1. ## Imaginary unit

Why does i equal the square root of -1 and i^2 equal -1?

2. Originally Posted by HSS8
Why does i equal the square root of -1
that is simply how it is defined.

and i^2 equal -1?
well, squaring gets rid of the square root.

see here and here

3. Originally Posted by HSS8
Why does i equal the square root of -1 and i^2 equal -1?
As the previous reply correctly states, this is how "the imaginary" is defined.
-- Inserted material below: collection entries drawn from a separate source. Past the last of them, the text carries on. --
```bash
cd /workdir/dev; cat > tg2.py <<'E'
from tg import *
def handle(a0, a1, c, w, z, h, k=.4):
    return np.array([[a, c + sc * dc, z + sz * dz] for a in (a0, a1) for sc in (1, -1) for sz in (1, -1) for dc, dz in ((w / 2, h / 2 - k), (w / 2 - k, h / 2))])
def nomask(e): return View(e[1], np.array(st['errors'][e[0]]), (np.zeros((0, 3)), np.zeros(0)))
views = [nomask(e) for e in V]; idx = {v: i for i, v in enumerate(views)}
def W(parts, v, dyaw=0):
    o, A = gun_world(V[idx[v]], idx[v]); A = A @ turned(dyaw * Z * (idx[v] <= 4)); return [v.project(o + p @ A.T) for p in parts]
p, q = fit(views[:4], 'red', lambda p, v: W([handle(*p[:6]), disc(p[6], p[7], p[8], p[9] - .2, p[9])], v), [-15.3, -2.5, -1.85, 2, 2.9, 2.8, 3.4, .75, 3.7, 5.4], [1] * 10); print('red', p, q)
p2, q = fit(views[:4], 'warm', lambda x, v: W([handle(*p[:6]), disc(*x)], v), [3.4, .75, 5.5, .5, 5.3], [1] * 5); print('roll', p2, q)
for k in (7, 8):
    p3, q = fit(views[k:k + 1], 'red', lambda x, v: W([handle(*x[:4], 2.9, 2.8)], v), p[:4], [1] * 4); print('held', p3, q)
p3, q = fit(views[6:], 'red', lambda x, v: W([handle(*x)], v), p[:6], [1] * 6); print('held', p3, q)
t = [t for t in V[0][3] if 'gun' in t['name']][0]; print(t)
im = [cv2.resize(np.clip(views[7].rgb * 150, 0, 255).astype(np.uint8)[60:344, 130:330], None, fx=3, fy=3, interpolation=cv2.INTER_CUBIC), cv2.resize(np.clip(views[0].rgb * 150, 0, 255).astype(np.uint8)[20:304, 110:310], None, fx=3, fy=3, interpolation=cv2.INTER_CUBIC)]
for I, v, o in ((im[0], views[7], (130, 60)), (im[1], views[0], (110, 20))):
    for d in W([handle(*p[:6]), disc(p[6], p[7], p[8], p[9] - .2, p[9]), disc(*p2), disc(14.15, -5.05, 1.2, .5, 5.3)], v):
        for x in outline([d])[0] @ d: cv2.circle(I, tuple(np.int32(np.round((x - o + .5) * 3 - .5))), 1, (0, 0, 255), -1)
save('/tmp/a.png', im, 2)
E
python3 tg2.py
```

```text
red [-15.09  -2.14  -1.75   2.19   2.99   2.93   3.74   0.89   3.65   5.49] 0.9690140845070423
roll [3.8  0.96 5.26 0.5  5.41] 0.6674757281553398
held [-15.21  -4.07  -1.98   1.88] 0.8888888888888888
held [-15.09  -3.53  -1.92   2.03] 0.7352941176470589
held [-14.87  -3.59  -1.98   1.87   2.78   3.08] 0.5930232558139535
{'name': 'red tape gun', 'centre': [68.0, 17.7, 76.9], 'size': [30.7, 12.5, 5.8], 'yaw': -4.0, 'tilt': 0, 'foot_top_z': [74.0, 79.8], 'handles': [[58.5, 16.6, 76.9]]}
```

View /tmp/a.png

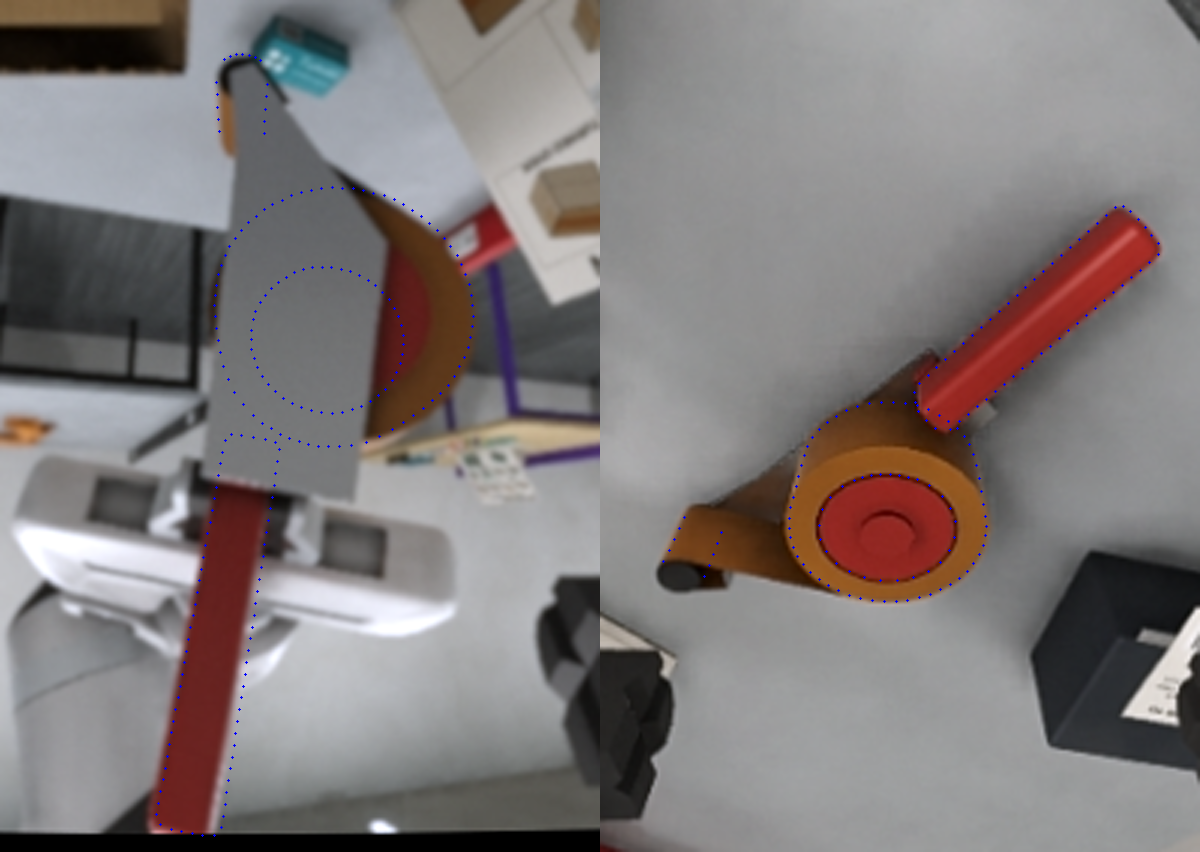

Math folks needed a number to do a certain thing, so they said "let's create that number, and call it $\displaystyle `i\mbox{'}$, since clearly it's 'imaginary' and can't have any possible 'real world' use or application." (This is, by the way, similar to how negative numbers got their start.)

There is a lot of math, science, and engineering that couldn't happen nowadays, had this number not been invented.

When you study complex numbers (numbers with the $\displaystyle i$ in them or involving taking the square root of negative values), make sure you remember the new rule: Always take care of the negative inside the square root first, before doing any other computations or simplifications!

4. Originally Posted by HSS8
Why does i equal the square root of -1 and i^2 equal -1?
The complex numbers are constructed so that $\displaystyle i^2=-1$, but there are 2 square roots of $\displaystyle -1$ and $\displaystyle i$ by construction is one of them.

(note I describe the complex numbers as constructed as they are built to have the properties needed so that certain algebraic process that we need make sense.)

CB

5. The "construction" CaptainBlack refers to is this: Define the complex numbers to be the set of pairs of real numbers (a, b) with addition defined by (a,b)+ (c,d)= (a+c,b+d), (a,b)*(c,d)= (ac-bd,ad+bc). Since (a,0)+ (c,0)= (a+c,0) and (a,0)*(c,0)= (ac-0(0),a(0)+0(c))= (ac,0), we can identify the complex numbers of the form (a,0) with the real numbers. Now, (0,1)*(0,1)= (0(0)-1(1),0(1)+1(0))= (-1, 0) which we associate with -1.

If we represent (0,1) by i, and, as I said, (1,0) by 1, we have (a,b)= a(1,0)+ b(0,1)= a+ bi. And, then, $\displaystyle i^2= (0,1)*(0,1)= (-1,0)= i$.